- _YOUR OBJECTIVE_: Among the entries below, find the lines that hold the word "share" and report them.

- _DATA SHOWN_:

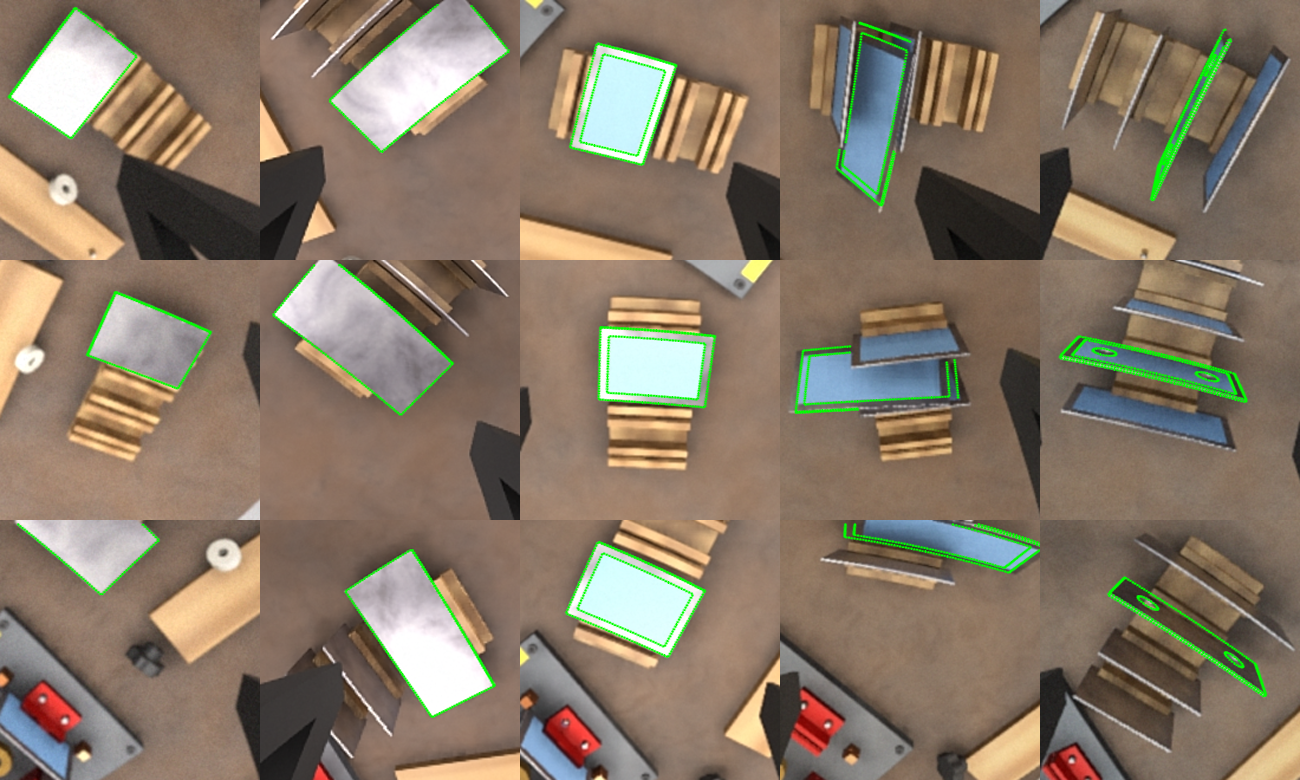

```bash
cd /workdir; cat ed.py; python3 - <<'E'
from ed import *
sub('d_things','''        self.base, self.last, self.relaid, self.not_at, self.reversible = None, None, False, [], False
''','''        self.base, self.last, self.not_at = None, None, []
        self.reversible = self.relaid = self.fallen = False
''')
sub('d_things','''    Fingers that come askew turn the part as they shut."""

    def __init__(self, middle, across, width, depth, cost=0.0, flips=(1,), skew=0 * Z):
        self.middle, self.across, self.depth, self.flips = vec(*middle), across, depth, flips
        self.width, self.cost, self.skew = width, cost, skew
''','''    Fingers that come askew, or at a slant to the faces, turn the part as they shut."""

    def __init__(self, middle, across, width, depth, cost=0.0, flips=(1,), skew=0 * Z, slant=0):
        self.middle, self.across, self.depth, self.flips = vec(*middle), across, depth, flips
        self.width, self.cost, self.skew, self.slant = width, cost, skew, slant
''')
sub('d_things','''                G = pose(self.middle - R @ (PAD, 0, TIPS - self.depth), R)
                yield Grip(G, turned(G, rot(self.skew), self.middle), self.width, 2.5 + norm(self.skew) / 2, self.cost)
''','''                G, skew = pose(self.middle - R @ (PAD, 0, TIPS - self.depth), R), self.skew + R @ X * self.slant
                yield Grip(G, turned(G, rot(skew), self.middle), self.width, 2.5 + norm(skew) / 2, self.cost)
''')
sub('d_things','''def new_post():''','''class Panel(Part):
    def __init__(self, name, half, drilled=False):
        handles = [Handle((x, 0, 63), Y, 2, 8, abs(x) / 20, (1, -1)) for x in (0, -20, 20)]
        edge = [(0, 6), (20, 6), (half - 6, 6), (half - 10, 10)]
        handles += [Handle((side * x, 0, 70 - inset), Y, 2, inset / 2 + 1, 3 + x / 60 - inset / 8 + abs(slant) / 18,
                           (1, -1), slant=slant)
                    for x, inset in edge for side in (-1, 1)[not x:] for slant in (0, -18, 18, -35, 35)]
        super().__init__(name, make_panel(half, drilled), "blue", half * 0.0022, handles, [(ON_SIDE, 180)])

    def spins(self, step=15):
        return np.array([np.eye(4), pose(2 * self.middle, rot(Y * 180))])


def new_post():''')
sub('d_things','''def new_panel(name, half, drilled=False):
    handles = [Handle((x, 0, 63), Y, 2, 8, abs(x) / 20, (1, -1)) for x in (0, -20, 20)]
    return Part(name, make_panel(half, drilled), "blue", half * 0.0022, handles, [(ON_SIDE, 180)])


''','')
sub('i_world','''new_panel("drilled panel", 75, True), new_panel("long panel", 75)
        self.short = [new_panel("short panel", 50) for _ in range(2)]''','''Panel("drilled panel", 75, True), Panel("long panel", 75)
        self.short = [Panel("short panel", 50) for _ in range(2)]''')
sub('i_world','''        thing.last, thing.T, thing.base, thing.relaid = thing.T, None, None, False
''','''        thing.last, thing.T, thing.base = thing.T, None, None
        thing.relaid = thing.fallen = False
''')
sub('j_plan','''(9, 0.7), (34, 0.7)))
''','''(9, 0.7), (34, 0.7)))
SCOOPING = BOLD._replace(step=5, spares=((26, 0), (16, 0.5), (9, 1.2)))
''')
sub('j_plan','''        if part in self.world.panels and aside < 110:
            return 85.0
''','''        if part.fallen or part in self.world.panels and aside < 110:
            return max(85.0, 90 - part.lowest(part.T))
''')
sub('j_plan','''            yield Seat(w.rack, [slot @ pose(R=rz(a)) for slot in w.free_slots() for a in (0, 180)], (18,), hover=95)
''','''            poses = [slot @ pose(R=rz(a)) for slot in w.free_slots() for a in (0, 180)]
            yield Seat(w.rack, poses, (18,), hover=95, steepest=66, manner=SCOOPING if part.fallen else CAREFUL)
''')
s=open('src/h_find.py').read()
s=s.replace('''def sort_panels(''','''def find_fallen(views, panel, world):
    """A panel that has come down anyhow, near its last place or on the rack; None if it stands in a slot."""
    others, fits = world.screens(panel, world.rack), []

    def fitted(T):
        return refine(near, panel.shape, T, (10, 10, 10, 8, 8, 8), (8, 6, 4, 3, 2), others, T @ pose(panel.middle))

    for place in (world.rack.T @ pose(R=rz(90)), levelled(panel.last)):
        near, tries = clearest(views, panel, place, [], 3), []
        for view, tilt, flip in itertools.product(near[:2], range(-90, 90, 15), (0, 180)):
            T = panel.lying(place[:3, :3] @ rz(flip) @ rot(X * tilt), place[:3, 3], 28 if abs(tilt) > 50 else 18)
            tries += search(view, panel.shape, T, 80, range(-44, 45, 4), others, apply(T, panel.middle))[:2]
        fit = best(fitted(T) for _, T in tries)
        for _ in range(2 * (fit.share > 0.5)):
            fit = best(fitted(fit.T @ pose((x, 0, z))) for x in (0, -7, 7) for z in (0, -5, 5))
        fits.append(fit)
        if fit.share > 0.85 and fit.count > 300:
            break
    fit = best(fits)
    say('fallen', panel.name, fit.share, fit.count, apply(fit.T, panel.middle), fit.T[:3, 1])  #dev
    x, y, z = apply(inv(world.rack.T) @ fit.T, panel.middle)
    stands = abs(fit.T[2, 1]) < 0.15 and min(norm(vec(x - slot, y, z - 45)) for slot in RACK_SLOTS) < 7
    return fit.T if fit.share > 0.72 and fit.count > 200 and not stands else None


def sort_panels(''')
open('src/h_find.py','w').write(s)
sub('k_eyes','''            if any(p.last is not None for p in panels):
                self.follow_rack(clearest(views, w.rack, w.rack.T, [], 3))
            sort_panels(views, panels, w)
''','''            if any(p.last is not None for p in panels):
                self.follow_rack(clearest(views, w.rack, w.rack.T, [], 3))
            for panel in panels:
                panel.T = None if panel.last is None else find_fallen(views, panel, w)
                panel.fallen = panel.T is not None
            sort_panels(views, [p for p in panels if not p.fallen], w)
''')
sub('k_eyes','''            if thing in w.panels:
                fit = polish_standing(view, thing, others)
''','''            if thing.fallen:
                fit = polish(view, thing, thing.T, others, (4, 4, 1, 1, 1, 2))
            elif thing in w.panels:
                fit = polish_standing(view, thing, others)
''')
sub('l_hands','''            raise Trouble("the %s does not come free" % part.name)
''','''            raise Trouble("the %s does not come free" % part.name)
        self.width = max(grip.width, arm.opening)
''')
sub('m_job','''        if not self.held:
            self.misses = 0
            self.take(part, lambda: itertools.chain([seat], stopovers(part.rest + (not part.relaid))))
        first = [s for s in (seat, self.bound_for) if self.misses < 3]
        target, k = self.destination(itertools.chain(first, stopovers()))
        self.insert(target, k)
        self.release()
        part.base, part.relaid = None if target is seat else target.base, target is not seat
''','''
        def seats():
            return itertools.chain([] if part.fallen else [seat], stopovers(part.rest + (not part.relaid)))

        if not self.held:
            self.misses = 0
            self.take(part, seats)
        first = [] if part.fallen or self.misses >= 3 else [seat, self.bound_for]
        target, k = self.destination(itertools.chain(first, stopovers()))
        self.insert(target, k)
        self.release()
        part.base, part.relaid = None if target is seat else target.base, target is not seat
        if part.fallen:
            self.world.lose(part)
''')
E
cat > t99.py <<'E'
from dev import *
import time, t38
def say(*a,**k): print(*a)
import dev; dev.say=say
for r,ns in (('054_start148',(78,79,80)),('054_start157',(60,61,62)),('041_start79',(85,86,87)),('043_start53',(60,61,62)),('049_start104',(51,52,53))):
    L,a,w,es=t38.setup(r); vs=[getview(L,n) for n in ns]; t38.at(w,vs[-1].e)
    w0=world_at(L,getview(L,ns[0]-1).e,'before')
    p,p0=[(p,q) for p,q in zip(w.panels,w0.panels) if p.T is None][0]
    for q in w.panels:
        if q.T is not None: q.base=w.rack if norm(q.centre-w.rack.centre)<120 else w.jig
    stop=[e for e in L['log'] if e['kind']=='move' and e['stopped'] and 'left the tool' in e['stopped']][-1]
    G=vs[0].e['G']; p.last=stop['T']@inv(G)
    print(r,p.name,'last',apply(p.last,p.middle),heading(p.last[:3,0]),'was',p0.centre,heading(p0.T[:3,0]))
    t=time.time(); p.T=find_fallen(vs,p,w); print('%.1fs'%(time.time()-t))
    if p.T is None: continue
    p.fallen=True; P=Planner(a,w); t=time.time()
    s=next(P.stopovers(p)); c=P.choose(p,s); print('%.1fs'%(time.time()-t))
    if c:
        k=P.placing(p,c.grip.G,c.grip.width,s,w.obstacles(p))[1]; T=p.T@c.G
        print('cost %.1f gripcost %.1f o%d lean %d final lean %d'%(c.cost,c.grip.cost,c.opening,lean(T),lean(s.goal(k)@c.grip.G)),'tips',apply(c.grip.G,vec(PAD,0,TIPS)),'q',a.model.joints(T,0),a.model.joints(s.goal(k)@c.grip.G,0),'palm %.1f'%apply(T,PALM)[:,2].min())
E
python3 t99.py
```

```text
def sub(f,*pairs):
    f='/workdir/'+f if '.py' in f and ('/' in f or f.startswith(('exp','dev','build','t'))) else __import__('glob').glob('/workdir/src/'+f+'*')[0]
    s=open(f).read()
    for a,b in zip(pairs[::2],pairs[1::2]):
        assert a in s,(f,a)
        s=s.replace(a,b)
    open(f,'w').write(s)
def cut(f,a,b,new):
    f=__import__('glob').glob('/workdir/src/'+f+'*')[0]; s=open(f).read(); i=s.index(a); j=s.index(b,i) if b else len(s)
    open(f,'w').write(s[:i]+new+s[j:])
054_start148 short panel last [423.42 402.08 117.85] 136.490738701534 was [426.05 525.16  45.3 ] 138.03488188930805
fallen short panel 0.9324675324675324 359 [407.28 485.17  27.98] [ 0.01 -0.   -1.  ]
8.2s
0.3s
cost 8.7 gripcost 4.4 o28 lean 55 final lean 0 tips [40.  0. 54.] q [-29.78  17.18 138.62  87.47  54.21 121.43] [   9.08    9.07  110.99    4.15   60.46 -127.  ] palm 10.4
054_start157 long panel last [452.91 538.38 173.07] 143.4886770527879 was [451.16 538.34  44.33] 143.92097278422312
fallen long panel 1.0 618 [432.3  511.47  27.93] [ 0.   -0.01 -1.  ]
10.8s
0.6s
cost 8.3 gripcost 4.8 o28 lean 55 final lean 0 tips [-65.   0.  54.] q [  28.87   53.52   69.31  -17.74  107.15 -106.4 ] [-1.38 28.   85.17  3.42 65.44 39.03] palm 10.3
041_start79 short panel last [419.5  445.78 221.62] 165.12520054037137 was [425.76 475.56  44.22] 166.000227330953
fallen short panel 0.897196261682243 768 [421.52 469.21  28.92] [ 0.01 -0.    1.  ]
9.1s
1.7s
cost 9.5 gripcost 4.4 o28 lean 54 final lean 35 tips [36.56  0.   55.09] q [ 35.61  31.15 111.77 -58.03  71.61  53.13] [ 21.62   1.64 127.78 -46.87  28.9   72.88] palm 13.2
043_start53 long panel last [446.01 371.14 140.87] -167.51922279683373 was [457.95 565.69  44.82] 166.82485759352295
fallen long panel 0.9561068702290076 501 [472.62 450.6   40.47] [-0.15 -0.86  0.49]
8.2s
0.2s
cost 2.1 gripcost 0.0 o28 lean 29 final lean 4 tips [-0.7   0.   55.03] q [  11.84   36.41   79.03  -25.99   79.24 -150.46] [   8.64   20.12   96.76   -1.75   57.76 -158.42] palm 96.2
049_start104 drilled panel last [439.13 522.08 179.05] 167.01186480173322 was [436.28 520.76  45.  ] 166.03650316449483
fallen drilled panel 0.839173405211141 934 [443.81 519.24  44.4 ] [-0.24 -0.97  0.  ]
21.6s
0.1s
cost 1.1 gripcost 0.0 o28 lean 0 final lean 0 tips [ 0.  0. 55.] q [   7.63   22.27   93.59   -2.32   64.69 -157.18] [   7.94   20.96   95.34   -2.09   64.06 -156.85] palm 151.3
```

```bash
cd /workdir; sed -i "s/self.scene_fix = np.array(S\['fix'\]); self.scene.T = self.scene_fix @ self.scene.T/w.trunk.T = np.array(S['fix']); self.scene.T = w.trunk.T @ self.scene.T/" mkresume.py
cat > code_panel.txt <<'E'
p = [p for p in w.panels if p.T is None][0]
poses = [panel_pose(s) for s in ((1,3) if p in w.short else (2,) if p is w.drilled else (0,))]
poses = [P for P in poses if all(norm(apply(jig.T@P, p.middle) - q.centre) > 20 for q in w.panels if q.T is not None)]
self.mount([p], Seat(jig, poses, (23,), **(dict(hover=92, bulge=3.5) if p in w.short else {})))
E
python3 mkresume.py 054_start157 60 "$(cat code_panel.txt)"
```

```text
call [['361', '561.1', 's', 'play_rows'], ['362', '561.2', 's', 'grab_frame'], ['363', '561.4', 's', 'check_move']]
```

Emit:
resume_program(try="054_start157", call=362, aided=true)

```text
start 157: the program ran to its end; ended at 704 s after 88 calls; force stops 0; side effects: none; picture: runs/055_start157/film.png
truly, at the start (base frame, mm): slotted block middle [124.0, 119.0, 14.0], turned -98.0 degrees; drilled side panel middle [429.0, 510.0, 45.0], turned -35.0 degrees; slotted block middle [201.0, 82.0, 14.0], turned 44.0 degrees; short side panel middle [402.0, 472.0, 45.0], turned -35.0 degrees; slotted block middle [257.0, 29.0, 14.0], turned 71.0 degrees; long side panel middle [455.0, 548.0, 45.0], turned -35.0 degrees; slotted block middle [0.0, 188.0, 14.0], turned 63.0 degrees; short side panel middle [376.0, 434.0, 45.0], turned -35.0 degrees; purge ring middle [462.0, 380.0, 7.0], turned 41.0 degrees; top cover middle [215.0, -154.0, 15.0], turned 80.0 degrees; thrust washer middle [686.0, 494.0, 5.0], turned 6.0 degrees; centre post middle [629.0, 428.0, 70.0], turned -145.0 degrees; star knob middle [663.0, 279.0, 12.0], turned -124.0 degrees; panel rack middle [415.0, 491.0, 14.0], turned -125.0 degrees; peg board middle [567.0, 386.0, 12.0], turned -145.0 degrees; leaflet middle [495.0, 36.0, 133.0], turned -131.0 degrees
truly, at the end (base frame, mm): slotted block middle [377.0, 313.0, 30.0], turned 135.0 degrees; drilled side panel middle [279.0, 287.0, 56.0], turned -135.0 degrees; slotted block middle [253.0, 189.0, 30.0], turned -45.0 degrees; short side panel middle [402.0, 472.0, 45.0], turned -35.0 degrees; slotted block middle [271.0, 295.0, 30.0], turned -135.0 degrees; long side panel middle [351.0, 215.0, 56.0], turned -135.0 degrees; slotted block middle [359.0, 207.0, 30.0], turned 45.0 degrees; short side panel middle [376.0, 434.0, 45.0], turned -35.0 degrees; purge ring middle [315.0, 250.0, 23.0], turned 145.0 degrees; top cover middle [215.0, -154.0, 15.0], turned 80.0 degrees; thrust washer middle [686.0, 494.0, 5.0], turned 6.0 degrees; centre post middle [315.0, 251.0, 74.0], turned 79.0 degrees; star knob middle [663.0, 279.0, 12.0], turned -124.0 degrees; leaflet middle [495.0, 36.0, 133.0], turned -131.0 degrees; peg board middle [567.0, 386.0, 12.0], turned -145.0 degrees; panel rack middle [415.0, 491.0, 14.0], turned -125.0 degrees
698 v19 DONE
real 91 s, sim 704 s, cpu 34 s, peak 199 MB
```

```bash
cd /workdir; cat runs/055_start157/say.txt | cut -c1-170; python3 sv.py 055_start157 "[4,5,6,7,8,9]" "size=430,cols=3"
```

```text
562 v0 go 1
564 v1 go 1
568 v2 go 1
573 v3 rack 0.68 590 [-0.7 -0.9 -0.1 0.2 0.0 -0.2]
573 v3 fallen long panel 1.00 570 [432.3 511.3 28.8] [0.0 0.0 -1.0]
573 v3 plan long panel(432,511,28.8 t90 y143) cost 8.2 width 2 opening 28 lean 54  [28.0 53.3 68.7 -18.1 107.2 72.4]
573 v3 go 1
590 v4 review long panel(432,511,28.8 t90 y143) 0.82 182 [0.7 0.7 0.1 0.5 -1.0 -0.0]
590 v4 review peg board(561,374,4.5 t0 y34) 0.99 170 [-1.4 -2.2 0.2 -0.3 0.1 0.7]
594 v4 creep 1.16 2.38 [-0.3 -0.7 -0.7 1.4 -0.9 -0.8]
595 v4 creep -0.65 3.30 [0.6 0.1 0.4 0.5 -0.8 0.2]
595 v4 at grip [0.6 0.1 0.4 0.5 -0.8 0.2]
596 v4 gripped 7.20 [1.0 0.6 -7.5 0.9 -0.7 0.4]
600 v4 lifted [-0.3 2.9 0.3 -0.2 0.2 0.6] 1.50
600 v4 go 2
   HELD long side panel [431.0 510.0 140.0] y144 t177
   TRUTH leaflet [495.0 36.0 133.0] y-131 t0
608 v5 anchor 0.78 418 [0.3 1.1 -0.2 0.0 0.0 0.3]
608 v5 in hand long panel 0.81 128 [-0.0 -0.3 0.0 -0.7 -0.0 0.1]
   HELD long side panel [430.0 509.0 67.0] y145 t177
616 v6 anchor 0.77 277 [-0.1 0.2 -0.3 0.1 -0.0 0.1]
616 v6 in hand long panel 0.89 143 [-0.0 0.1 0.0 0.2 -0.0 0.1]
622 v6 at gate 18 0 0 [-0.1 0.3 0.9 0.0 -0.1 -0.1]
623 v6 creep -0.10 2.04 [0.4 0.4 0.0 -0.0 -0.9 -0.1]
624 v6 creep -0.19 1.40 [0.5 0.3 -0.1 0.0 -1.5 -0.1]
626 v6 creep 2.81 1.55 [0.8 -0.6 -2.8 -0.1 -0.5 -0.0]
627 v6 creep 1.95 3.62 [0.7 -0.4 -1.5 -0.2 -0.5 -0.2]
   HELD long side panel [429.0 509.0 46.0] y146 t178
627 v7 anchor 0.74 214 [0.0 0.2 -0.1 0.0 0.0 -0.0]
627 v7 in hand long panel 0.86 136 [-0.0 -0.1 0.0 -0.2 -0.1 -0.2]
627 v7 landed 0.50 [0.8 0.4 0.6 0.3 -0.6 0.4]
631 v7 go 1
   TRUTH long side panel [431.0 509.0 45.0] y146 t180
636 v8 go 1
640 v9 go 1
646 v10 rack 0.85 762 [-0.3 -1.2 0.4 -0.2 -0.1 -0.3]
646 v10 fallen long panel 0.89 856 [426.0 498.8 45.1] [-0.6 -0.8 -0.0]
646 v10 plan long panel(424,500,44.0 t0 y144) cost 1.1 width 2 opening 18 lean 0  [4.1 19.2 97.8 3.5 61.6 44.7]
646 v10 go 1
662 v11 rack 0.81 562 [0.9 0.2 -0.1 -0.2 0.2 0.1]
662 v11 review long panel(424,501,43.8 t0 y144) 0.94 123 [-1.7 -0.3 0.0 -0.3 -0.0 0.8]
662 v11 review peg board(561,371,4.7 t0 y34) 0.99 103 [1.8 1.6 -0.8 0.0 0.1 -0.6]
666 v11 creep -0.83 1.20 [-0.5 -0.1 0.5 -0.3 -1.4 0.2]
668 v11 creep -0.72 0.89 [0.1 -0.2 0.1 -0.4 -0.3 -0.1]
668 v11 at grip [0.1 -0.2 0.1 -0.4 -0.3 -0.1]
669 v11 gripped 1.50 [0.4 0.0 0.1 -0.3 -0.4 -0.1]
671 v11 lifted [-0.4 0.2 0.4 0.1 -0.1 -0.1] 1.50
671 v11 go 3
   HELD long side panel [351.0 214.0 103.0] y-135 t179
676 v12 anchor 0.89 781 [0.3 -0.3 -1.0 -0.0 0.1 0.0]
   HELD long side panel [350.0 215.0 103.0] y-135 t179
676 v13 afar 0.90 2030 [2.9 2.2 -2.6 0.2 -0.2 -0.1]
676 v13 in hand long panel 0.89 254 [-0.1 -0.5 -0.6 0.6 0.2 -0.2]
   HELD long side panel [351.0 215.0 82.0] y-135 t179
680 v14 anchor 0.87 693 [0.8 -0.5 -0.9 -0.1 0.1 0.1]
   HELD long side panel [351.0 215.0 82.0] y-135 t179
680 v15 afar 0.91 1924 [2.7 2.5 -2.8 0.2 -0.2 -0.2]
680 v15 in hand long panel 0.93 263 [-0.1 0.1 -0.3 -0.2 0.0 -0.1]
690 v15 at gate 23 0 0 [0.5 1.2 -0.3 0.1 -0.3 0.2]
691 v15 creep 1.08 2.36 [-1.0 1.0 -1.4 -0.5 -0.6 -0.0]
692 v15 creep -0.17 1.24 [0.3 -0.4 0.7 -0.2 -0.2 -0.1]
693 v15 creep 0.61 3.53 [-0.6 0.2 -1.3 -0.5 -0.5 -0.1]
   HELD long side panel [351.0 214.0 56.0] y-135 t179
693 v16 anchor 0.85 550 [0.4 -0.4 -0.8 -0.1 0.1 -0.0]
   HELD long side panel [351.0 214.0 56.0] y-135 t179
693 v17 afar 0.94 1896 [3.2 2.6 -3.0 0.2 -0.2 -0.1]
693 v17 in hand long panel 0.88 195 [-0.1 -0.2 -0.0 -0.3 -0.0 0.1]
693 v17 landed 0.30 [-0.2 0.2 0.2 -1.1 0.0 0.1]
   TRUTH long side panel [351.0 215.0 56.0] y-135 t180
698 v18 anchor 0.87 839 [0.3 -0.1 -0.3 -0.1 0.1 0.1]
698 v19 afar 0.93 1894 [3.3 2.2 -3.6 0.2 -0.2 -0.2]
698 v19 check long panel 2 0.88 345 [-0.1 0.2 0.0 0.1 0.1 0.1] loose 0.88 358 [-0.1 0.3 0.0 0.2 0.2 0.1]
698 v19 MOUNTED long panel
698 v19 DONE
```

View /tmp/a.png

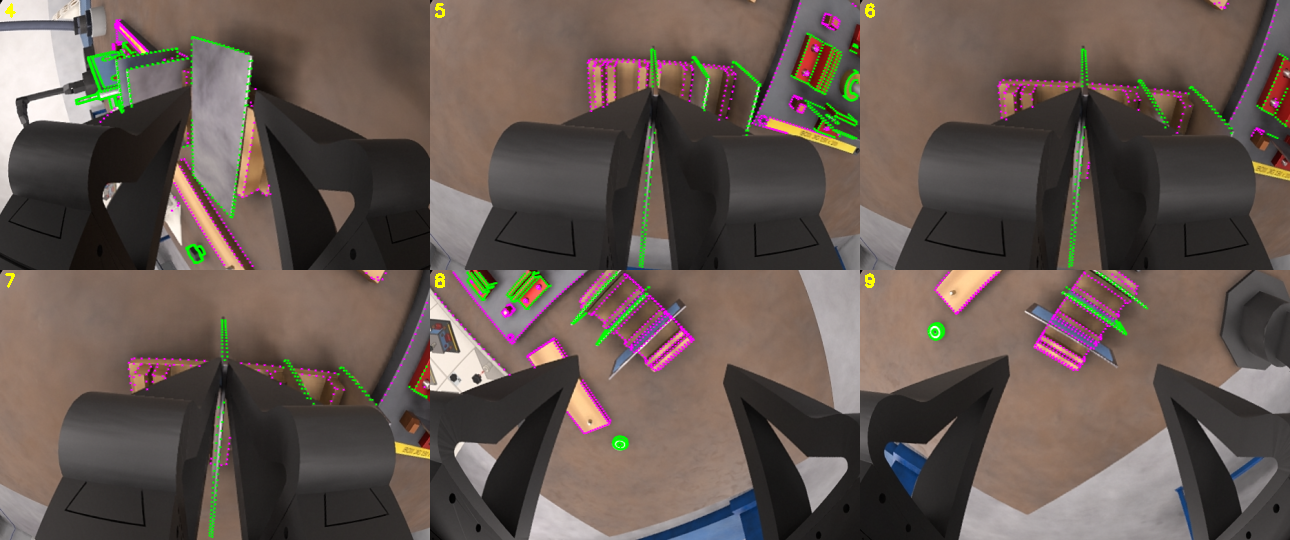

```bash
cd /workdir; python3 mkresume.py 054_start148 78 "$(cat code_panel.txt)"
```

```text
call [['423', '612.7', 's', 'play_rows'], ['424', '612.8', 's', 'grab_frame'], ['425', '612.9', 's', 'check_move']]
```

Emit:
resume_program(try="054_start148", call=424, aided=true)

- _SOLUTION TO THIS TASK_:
        for _ in range(2 * (fit.share > 0.5)):
        if fit.share > 0.85 and fit.count > 300:
    say('fallen', panel.name, fit.share, fit.count, apply(fit.T, panel.middle), fit.T[:3, 1])  #dev
    return fit.T if fit.share > 0.72 and fit.count > 200 and not stands else None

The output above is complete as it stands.